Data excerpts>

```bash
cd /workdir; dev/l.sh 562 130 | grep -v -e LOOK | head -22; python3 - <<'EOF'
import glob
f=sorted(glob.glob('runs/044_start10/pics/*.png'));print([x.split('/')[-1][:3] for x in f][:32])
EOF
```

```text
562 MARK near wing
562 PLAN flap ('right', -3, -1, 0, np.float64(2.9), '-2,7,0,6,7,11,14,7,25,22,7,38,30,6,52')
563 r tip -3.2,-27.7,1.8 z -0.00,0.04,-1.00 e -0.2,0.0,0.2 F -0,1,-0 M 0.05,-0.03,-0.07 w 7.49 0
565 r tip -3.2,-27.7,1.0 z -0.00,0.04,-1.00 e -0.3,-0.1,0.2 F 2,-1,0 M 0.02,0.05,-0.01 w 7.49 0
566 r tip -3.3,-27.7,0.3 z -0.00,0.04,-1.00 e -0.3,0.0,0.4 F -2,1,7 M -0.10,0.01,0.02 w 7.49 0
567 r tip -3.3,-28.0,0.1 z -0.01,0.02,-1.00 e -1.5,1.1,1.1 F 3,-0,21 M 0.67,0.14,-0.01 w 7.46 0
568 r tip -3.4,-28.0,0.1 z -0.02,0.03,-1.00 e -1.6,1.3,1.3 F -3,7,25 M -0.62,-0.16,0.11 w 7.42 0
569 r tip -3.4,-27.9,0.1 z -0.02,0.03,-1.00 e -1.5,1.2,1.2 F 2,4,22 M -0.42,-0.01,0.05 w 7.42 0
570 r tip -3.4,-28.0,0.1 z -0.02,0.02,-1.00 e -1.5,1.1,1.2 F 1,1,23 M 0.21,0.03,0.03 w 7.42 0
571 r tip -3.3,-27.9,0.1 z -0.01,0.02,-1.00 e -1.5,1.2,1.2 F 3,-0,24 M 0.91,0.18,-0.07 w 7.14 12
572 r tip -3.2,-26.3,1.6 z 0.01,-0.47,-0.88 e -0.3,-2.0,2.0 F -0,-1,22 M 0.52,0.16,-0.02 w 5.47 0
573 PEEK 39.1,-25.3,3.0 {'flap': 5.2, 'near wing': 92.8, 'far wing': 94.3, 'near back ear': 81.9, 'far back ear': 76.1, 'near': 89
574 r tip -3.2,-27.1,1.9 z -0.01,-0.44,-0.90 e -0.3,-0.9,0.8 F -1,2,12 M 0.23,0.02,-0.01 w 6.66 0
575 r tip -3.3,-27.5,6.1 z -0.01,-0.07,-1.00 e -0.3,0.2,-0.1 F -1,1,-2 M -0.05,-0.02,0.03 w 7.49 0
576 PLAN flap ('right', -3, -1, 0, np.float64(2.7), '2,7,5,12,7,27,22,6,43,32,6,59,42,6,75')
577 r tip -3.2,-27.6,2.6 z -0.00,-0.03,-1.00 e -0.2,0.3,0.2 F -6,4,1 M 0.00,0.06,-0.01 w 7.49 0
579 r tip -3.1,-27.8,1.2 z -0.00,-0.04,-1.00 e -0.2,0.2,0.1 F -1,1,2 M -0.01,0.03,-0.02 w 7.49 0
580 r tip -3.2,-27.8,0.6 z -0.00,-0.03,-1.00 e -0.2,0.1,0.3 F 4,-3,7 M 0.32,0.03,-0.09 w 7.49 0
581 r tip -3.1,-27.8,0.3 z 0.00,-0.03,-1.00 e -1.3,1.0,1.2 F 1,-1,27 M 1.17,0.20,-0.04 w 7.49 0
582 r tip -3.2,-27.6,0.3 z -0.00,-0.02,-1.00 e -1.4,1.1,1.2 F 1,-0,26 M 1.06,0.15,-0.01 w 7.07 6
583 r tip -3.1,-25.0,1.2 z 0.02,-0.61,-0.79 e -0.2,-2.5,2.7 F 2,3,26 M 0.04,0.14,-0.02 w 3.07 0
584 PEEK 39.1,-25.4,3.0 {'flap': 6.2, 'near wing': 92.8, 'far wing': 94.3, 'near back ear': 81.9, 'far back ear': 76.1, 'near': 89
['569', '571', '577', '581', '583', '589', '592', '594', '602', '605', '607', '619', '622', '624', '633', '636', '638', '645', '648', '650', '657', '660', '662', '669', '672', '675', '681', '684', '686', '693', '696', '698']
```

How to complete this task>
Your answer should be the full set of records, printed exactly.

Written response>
```bash
cd /workdir; dev/l.sh 562 130 | grep -v -e LOOK | head -22; python3 - <<'EOF'
import glob
f=sorted(glob.glob('runs/044_start10/pics/*.png'));print([x.split('/')[-1][:3] for x in f][:32])
EOF
```

```text
562 MARK near wing
562 PLAN flap ('right', -3, -1, 0, np.float64(2.9), '-2,7,0,6,7,11,14,7,25,22,7,38,30,6,52')
563 r tip -3.2,-27.7,1.8 z -0.00,0.04,-1.00 e -0.2,0.0,0.2 F -0,1,-0 M 0.05,-0.03,-0.07 w 7.49 0
565 r tip -3.2,-27.7,1.0 z -0.00,0.04,-1.00 e -0.3,-0.1,0.2 F 2,-1,0 M 0.02,0.05,-0.01 w 7.49 0
566 r tip -3.3,-27.7,0.3 z -0.00,0.04,-1.00 e -0.3,0.0,0.4 F -2,1,7 M -0.10,0.01,0.02 w 7.49 0
567 r tip -3.3,-28.0,0.1 z -0.01,0.02,-1.00 e -1.5,1.1,1.1 F 3,-0,21 M 0.67,0.14,-0.01 w 7.46 0
568 r tip -3.4,-28.0,0.1 z -0.02,0.03,-1.00 e -1.6,1.3,1.3 F -3,7,25 M -0.62,-0.16,0.11 w 7.42 0
569 r tip -3.4,-27.9,0.1 z -0.02,0.03,-1.00 e -1.5,1.2,1.2 F 2,4,22 M -0.42,-0.01,0.05 w 7.42 0
570 r tip -3.4,-28.0,0.1 z -0.02,0.02,-1.00 e -1.5,1.1,1.2 F 1,1,23 M 0.21,0.03,0.03 w 7.42 0
571 r tip -3.3,-27.9,0.1 z -0.01,0.02,-1.00 e -1.5,1.2,1.2 F 3,-0,24 M 0.91,0.18,-0.07 w 7.14 12
572 r tip -3.2,-26.3,1.6 z 0.01,-0.47,-0.88 e -0.3,-2.0,2.0 F -0,-1,22 M 0.52,0.16,-0.02 w 5.47 0
573 PEEK 39.1,-25.3,3.0 {'flap': 5.2, 'near wing': 92.8, 'far wing': 94.3, 'near back ear': 81.9, 'far back ear': 76.1, 'near': 89
574 r tip -3.2,-27.1,1.9 z -0.01,-0.44,-0.90 e -0.3,-0.9,0.8 F -1,2,12 M 0.23,0.02,-0.01 w 6.66 0
575 r tip -3.3,-27.5,6.1 z -0.01,-0.07,-1.00 e -0.3,0.2,-0.1 F -1,1,-2 M -0.05,-0.02,0.03 w 7.49 0
576 PLAN flap ('right', -3, -1, 0, np.float64(2.7), '2,7,5,12,7,27,22,6,43,32,6,59,42,6,75')
577 r tip -3.2,-27.6,2.6 z -0.00,-0.03,-1.00 e -0.2,0.3,0.2 F -6,4,1 M 0.00,0.06,-0.01 w 7.49 0
579 r tip -3.1,-27.8,1.2 z -0.00,-0.04,-1.00 e -0.2,0.2,0.1 F -1,1,2 M -0.01,0.03,-0.02 w 7.49 0
580 r tip -3.2,-27.8,0.6 z -0.00,-0.03,-1.00 e -0.2,0.1,0.3 F 4,-3,7 M 0.32,0.03,-0.09 w 7.49 0
581 r tip -3.1,-27.8,0.3 z 0.00,-0.03,-1.00 e -1.3,1.0,1.2 F 1,-1,27 M 1.17,0.20,-0.04 w 7.49 0
582 r tip -3.2,-27.6,0.3 z -0.00,-0.02,-1.00 e -1.4,1.1,1.2 F 1,-0,26 M 1.06,0.15,-0.01 w 7.07 6
583 r tip -3.1,-25.0,1.2 z 0.02,-0.61,-0.79 e -0.2,-2.5,2.7 F 2,3,26 M 0.04,0.14,-0.02 w 3.07 0
584 PEEK 39.1,-25.4,3.0 {'flap': 6.2, 'near wing': 92.8, 'far wing': 94.3, 'near back ear': 81.9, 'far back ear': 76.1, 'near': 89
['569', '571', '577', '581', '583', '589', '592', '594', '602', '605', '607', '619', '622', '624', '633', '636', '638', '645', '648', '650', '657', '660', '662', '669', '672', '675', '681', '684', '686', '693', '696', '698']
```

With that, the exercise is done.